В послевоенные годы Борис Павлович со своей семьей жил в институтском доме на уже не существующей Приютской улице. Но его тянуло на старые места. Несмотря на то, что в наших дворах к концу войны очень многое изменилось и из всех домов осталось только пять, они с Ниной Николаевной нередко приходили сюда и прогуливались вдоль палисадников уцелевших домов. Когда нам случалось встречаться, на их лица набегал свет воспоминаний. А мне Борис Павлович так и помнится из детства своим улыбчивым лицом и тем вопрошающе-заинтересованным выражением, которое возникало у него при разговоре с любым собеседником и какое бывает только у очень искренних и открытых людей. Он был не просто открытым, он был солнечным человеком.
В конце 1935 года маленькое, но сразу же очень лучезарное солнышко появилось и у нас — родился мой брат Виталий. Вместе с ним пришло какое-то иное ощущение себя в этом мире, словно оно получило свое продолжение в пространстве и новую, какую-то двойственную основу. Мой маленький брат с самых первых дней активно заявлял о себе, был очень живым и деятельным. Он сразу же стал общим любимцем нашего дома и двора. Рано начал говорить, раньше многих читать, но особенно удивляли нас его математические способности…

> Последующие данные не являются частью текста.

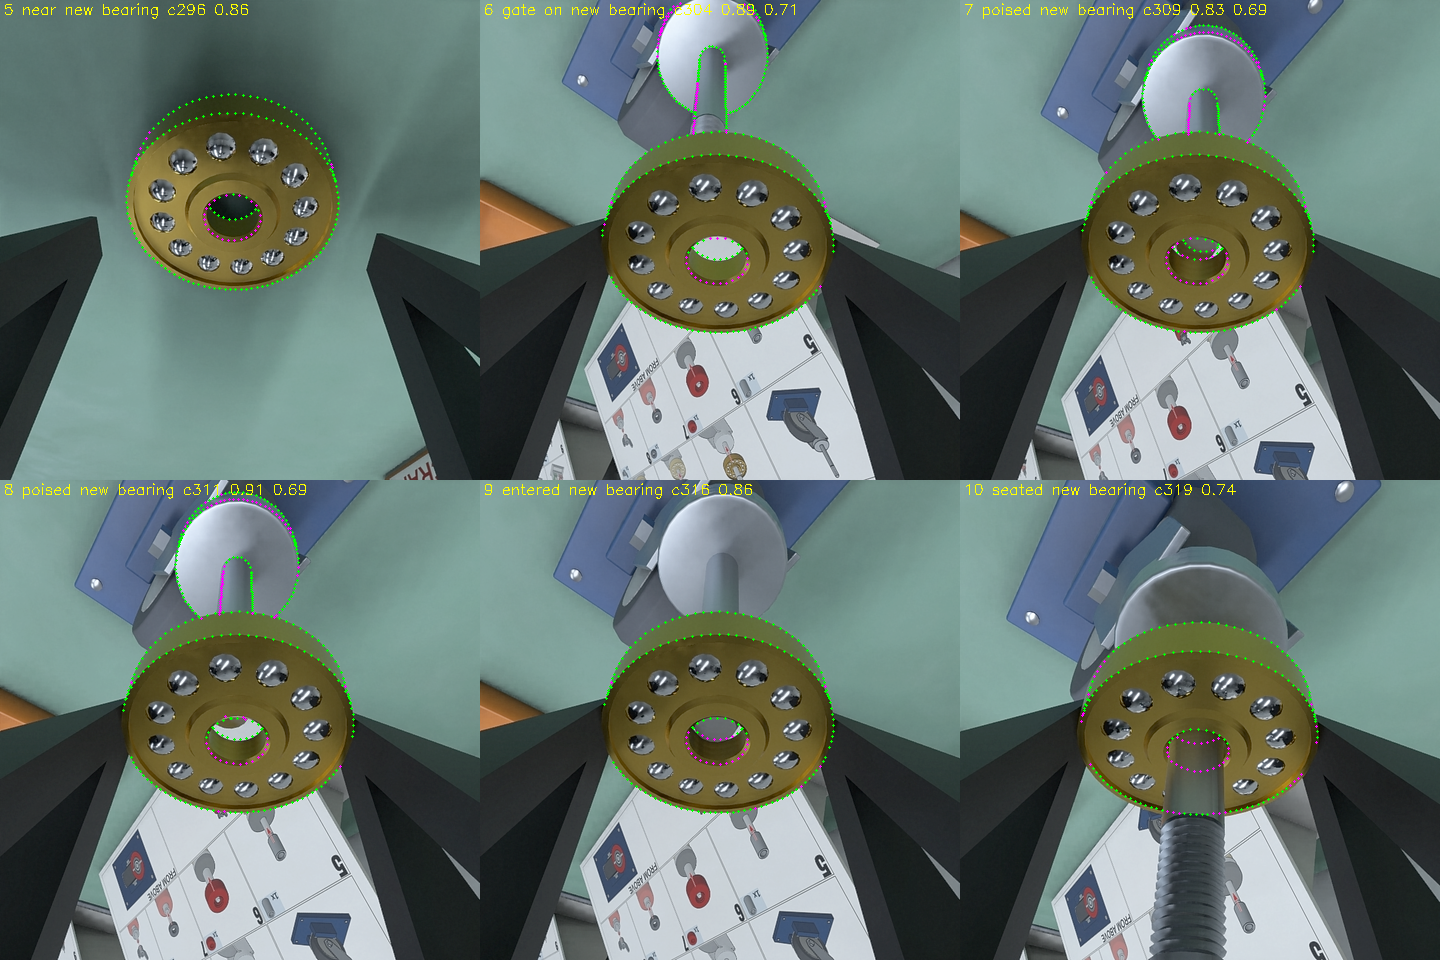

После войны Виталий закончил 117-ю школу на Втором Муринском проспекте (в ней тогда преподавал замечательный математик Иосиф Борисович Лившиц, ребята звали его Швейк), поступил в Политехнический институт, окончил его радиотехнический факультет, стал хорошим специалистом, работал в НПО «Импульс» и преподавал математику в институте, но степенями не обзавелся, любил повседневную суету жизни — всегда всем что-то доставал, кого-то куда-то устраивал. Славился как один из лучших репетиторов для поступающих в институт. Своих учеников он называл — «мои чижики».
Но все это было уже потом. Однако уже в те самые ранние его годы проявились черты характера, которые затем, соединившись с силою обстоятельств, сложились в линию жизни. Был такой случай. Как-то летом, когда ему шел третий год, он гулял во дворе и вдруг исчез из моего поля зрения. Я, встревоженная, прибежала домой, но не успели мы отправиться на поиски, как братишка явился, очень важный, с большой горбушкой черного хлеба. Когда его спросили откуда, он рассказал: «Я нашел три копейки, пошел в булочную и купил хлеб». Хлеб тогда продавали на вес, ему отрезали по деньгам. Булочная, правда, была недалеко, на Раздельной.
В те же годы у него появилась первая сердечная симпатия. Во вторую квартиру шаповаловского дома въехал летчик со своей молодой женой, и вскоре у них родилась девочка — Кира. Едва она начала ходить и появляться во дворе, Виталий привязался к ней так же, как я к жившей здесь Верочке Никитиной — и мы с ним часто оказывались у одного и того же крыльца. Называл он свою симпатию Килькой…
А Бориса Павловича Константинова он называл почему-то Борис Испаныч. Может быть, «Палыч», как произносили взрослые, трудно было по-детски осмыслить и казалось нелепым приставлять «палку» к человеку, другое дело — «Испаныч»! Это звучание могло иметь для него гораздо более значительный смысл, ведь Испания тогда была на слуху, это слово повторялось каждый день: в Испании шла гражданская война. Как только Борис Павлович где-нибудь появлялся, мой брат уже издалека радостно приветствовал его: «Борис Испа-а-ныч!» Я до сих пор помню, как звучал этот возглас, в нем чувствовалось и восхищение, и одновременно какая-то мужская солидарность. Так, завидев издалека, приветствуют друг друга лучшие друзья.